The mission of the Plastic Roads project is to convert discarded plastic into roads that are better and less expensive to build and maintain and that do not leach plastic into the environment.
The technology to create “plastic roads” involves replacing some of the bitumen in the asphalt mix with plastic otherwise destined for landfills. In India, where the first plastic road was built in 2002, major floods, recurring heat waves and a steady stream of cars and trucks have proved the durability of these roads.

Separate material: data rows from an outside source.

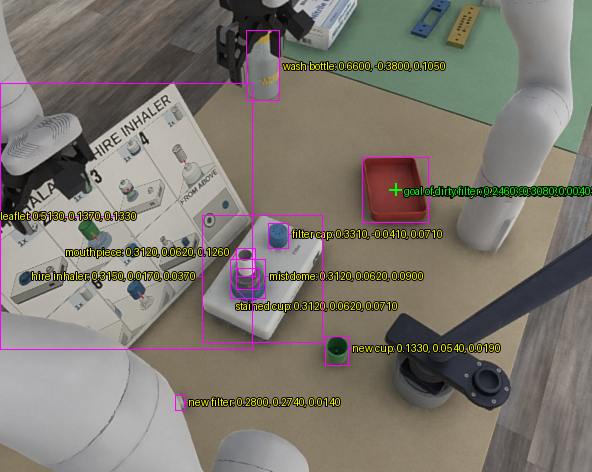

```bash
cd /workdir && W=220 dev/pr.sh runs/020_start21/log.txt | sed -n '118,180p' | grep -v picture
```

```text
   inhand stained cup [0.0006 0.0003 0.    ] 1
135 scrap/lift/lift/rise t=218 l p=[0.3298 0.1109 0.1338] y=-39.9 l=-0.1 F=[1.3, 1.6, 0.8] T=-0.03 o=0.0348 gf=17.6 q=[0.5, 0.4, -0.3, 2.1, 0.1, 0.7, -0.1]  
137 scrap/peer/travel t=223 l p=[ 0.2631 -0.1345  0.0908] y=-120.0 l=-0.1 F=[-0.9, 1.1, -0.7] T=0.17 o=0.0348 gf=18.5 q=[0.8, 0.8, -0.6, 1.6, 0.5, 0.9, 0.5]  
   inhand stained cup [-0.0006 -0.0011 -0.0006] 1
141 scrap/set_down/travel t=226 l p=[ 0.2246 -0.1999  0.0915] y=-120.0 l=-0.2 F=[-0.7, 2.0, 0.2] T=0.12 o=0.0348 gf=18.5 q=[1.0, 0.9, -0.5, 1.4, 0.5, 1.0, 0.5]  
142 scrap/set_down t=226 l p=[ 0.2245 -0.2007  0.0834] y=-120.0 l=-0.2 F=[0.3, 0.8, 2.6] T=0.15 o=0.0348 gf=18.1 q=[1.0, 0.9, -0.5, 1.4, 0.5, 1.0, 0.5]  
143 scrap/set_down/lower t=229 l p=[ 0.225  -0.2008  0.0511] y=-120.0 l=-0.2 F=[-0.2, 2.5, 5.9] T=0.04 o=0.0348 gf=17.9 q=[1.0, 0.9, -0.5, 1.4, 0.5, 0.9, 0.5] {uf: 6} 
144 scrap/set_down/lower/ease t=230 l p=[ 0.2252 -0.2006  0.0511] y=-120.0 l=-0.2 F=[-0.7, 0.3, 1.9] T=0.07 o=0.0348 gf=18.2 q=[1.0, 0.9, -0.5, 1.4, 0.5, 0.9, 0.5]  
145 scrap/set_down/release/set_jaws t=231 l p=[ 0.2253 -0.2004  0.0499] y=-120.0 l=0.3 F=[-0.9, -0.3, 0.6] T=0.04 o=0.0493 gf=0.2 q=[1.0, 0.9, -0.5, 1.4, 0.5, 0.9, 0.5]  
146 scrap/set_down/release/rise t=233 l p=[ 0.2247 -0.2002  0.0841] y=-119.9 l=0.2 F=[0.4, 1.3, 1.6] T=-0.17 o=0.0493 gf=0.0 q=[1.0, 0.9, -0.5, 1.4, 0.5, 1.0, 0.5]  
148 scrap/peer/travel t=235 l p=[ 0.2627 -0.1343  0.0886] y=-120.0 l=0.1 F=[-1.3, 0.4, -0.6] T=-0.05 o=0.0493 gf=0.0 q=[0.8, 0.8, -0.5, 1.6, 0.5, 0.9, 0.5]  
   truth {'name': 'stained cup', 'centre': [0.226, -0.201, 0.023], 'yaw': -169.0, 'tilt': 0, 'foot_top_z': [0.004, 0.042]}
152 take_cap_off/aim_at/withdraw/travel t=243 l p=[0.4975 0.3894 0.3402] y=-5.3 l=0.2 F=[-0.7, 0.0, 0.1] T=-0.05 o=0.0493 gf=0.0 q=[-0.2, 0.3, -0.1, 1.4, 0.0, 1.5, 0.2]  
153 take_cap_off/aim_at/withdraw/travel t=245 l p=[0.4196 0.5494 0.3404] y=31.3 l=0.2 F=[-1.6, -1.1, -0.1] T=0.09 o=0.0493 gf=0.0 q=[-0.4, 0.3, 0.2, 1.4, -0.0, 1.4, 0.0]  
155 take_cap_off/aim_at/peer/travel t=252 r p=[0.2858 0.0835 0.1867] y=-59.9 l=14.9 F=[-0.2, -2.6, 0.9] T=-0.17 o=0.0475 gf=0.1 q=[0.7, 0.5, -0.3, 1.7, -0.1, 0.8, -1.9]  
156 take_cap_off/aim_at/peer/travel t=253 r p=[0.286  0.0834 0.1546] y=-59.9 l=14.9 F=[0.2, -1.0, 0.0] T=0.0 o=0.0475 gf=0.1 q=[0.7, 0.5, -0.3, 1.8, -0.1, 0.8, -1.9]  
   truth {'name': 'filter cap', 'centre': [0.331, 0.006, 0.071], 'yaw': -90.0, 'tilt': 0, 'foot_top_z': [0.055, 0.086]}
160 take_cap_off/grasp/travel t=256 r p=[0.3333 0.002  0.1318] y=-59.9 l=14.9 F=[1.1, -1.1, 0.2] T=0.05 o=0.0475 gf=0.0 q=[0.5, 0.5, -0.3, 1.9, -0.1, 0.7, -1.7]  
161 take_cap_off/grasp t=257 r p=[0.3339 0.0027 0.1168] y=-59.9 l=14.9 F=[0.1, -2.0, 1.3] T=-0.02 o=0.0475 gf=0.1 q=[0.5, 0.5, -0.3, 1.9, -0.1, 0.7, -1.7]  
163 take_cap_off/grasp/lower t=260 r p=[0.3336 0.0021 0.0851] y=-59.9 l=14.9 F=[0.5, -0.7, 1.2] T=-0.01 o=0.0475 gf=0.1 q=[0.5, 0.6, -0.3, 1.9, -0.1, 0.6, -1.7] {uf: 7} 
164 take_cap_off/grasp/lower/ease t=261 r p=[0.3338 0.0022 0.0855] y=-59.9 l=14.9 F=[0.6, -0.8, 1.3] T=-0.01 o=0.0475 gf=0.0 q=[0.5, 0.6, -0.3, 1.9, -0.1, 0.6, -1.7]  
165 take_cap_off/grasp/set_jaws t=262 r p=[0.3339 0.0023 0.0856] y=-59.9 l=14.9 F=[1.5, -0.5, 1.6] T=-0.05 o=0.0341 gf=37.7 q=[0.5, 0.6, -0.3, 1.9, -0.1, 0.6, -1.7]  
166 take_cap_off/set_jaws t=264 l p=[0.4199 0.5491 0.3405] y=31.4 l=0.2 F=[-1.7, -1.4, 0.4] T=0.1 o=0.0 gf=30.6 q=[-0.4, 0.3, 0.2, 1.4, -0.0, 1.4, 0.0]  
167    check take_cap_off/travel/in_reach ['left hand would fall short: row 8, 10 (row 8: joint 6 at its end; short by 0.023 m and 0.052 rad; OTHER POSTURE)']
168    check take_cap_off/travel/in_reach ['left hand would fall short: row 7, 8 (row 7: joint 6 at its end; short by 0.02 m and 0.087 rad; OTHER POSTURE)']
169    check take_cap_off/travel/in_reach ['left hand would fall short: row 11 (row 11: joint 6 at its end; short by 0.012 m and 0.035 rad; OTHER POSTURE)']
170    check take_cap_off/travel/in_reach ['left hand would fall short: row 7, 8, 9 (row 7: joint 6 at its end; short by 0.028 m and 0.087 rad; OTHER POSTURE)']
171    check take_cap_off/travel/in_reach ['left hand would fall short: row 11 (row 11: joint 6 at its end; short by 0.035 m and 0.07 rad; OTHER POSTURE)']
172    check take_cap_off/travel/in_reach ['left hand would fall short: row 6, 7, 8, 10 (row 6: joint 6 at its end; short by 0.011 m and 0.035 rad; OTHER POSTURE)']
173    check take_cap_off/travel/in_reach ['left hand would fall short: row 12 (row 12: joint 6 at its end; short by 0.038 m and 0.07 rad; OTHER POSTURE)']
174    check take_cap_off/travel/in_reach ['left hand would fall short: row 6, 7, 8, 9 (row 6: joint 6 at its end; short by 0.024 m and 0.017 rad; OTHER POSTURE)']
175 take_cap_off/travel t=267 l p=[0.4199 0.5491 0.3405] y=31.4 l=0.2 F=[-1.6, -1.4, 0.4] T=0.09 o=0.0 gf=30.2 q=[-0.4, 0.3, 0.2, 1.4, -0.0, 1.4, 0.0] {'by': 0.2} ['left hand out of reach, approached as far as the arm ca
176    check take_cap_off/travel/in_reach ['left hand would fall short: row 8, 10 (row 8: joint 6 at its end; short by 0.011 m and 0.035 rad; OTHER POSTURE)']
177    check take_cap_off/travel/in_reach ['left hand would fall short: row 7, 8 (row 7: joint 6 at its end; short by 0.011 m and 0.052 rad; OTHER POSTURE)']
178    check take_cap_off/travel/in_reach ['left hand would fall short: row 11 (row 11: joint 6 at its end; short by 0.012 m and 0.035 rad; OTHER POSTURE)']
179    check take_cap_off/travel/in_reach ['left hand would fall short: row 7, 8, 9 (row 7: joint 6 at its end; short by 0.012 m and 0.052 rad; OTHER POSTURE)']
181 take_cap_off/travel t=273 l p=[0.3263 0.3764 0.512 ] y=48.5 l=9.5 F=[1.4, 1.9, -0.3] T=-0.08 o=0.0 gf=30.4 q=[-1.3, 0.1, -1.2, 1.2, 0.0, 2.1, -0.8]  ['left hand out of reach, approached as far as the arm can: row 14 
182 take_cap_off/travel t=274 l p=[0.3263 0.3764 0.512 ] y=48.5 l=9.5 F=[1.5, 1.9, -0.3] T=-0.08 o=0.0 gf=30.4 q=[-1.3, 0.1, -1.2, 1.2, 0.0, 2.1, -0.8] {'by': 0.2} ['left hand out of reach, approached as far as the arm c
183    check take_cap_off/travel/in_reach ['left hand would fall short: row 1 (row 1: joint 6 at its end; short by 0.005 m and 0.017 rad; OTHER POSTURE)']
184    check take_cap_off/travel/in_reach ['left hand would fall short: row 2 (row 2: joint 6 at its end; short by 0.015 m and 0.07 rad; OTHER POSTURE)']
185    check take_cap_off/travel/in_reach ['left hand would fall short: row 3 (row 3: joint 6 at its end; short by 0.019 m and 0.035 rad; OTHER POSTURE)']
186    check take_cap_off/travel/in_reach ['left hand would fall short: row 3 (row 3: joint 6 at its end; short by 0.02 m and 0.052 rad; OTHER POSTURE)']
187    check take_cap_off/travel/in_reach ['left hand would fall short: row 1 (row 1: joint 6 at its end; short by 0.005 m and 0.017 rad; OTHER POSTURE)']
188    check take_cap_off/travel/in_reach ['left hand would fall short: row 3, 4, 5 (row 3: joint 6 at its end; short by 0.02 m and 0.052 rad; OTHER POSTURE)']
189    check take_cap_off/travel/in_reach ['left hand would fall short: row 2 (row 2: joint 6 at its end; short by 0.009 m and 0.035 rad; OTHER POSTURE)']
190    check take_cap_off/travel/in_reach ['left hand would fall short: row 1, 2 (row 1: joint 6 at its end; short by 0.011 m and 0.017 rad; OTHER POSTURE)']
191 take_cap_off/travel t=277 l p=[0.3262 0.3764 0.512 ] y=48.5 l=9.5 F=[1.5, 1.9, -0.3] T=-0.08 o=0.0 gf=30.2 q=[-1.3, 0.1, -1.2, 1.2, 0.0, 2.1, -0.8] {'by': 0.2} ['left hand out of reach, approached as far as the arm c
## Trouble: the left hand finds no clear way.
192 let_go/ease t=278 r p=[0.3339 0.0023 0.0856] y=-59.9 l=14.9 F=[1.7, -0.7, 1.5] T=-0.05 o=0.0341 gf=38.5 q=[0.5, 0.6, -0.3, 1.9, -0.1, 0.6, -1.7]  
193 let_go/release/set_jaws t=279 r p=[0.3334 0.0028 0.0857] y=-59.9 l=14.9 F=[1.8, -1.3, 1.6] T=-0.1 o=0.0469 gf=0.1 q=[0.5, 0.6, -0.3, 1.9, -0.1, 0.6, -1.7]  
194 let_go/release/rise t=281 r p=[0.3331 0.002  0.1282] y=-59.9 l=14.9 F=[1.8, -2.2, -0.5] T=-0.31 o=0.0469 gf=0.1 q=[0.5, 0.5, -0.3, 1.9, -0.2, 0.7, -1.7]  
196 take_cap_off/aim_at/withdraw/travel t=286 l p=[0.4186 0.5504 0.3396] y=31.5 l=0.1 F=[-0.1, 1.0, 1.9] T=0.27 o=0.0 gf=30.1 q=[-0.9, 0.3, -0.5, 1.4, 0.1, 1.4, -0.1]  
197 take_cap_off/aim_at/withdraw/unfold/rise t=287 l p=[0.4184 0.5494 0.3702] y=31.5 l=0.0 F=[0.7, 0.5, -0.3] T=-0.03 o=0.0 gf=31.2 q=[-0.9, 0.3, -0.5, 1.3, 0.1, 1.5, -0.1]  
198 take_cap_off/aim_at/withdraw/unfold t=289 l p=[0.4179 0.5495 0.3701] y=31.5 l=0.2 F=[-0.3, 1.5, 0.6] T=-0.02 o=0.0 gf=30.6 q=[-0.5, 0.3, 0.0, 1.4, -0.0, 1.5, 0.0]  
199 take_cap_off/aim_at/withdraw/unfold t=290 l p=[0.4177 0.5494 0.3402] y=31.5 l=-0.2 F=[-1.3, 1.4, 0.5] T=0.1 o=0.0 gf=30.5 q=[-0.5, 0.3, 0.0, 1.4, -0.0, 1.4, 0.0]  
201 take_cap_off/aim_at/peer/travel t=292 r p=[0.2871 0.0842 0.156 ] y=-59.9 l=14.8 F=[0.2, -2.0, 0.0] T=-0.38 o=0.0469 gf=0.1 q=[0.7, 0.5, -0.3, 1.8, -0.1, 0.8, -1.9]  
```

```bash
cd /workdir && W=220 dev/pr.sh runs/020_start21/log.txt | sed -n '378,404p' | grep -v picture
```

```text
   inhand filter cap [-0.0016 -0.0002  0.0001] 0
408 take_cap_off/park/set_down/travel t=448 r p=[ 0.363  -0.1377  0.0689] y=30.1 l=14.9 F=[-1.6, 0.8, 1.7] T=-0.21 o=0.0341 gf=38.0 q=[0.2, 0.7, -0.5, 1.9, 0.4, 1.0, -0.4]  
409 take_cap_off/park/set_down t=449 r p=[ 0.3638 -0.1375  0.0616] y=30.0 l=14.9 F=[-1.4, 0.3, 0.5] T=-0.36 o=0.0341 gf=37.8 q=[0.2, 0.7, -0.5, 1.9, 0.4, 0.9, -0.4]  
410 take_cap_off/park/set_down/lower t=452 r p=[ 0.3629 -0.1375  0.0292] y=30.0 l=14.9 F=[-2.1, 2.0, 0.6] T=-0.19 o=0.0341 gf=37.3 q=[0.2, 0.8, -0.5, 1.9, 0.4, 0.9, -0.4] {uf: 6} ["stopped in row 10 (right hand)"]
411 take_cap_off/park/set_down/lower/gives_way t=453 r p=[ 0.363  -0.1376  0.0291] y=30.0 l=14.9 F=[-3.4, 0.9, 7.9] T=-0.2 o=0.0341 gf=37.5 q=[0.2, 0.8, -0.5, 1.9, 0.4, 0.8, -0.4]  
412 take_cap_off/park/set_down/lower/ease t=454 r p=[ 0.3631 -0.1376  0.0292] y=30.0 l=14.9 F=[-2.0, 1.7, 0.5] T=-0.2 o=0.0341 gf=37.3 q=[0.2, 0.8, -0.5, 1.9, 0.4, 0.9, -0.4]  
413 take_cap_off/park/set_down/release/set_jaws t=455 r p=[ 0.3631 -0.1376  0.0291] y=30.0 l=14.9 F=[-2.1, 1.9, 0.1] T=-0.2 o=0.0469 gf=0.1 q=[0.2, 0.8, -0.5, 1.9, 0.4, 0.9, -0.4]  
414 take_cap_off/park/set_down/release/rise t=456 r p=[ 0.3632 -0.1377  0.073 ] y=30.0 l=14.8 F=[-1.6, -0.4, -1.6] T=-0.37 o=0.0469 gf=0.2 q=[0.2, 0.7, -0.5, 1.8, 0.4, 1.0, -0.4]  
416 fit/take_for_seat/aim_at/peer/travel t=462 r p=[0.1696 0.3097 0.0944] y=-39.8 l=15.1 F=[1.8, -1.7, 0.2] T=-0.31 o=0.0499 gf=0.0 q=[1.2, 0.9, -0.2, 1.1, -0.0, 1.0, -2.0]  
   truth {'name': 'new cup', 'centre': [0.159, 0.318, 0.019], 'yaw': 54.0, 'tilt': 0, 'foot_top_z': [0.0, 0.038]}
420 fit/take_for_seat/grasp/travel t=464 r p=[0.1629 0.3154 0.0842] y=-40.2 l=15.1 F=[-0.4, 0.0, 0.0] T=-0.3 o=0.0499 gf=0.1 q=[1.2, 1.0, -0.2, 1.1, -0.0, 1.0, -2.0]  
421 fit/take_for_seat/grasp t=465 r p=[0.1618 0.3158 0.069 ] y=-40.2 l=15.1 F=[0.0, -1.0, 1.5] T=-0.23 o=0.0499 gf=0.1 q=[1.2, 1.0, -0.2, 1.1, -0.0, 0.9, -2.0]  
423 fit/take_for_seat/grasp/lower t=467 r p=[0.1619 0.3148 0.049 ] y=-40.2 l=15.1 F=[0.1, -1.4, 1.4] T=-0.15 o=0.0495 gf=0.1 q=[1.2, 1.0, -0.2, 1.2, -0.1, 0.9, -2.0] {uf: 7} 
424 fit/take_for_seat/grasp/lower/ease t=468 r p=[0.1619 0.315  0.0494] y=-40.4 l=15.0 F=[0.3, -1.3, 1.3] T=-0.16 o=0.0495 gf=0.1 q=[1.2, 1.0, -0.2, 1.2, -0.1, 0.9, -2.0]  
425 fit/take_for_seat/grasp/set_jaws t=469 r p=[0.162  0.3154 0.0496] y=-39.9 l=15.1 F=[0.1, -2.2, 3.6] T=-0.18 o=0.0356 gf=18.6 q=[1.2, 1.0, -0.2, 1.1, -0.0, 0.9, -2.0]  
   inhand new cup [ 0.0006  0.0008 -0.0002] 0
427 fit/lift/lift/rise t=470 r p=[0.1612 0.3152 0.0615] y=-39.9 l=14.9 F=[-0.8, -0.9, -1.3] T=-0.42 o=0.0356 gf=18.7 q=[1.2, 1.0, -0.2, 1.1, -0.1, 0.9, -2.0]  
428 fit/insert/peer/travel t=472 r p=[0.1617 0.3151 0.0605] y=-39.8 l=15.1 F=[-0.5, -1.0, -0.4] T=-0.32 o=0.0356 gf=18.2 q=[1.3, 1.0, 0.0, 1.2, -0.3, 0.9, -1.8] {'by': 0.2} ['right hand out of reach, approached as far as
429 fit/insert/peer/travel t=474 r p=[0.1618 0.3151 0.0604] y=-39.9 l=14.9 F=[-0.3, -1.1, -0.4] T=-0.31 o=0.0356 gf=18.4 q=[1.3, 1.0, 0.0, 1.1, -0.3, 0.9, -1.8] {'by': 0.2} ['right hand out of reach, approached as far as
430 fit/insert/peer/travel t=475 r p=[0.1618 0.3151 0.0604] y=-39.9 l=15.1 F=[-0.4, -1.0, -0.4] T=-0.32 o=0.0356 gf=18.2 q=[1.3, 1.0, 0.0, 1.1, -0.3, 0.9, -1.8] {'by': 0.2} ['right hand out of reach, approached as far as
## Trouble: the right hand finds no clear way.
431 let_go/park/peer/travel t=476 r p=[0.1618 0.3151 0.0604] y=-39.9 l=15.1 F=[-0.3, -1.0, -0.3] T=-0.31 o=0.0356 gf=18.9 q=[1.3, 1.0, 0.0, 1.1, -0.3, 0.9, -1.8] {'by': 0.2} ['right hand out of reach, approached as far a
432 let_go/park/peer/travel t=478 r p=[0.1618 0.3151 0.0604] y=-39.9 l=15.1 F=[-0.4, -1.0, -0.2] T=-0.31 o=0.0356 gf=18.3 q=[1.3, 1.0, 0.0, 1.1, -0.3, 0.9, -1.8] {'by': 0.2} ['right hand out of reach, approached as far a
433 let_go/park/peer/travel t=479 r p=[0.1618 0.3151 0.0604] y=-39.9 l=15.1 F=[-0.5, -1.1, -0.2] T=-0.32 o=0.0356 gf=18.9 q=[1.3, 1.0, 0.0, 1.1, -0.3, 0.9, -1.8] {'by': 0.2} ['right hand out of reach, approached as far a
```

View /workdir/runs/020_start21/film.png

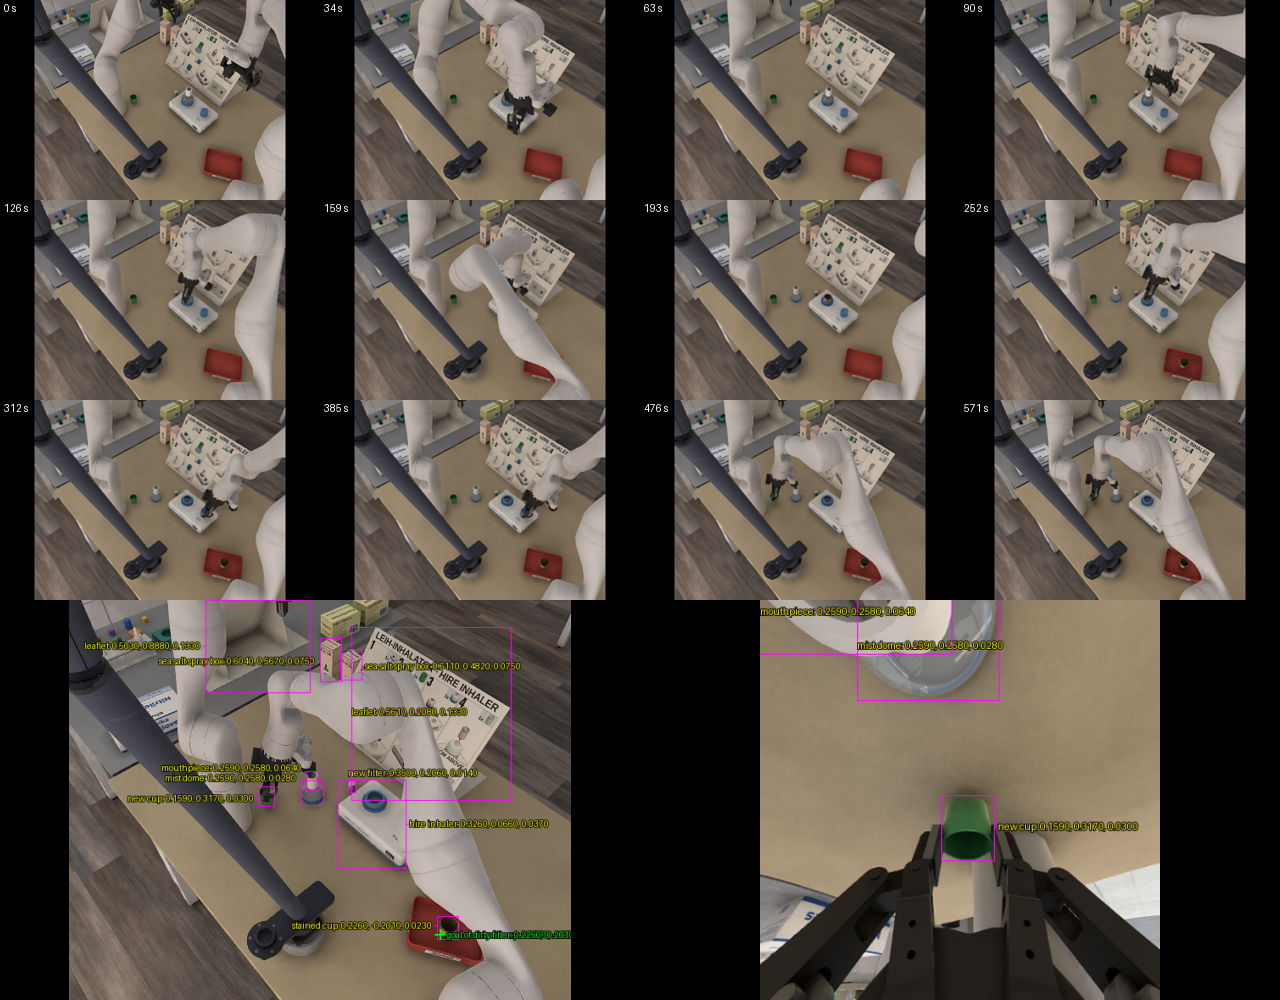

In Australia, Bahrain, Canada, Indonesia, the Netherlands, New Zealand, Slovakia, Switzerland, Turkey, the United Kingdom and the United States, roads, driveways and car parks have been or are being built using this technology.
Tentative conclusions, drawn from sources all over the World Wide Web, are:
- Plastic in these roads does not leach into the environment.
- A significant amount of plastic can be removed from the waste stream.
- Significant carbon savings can be achieved.
- Small amounts of contamination are usually not a problem.
- Plastic roads in Oregon will be more resistant to cracking and deformation than our conventional roads at similar sites and they will last longer.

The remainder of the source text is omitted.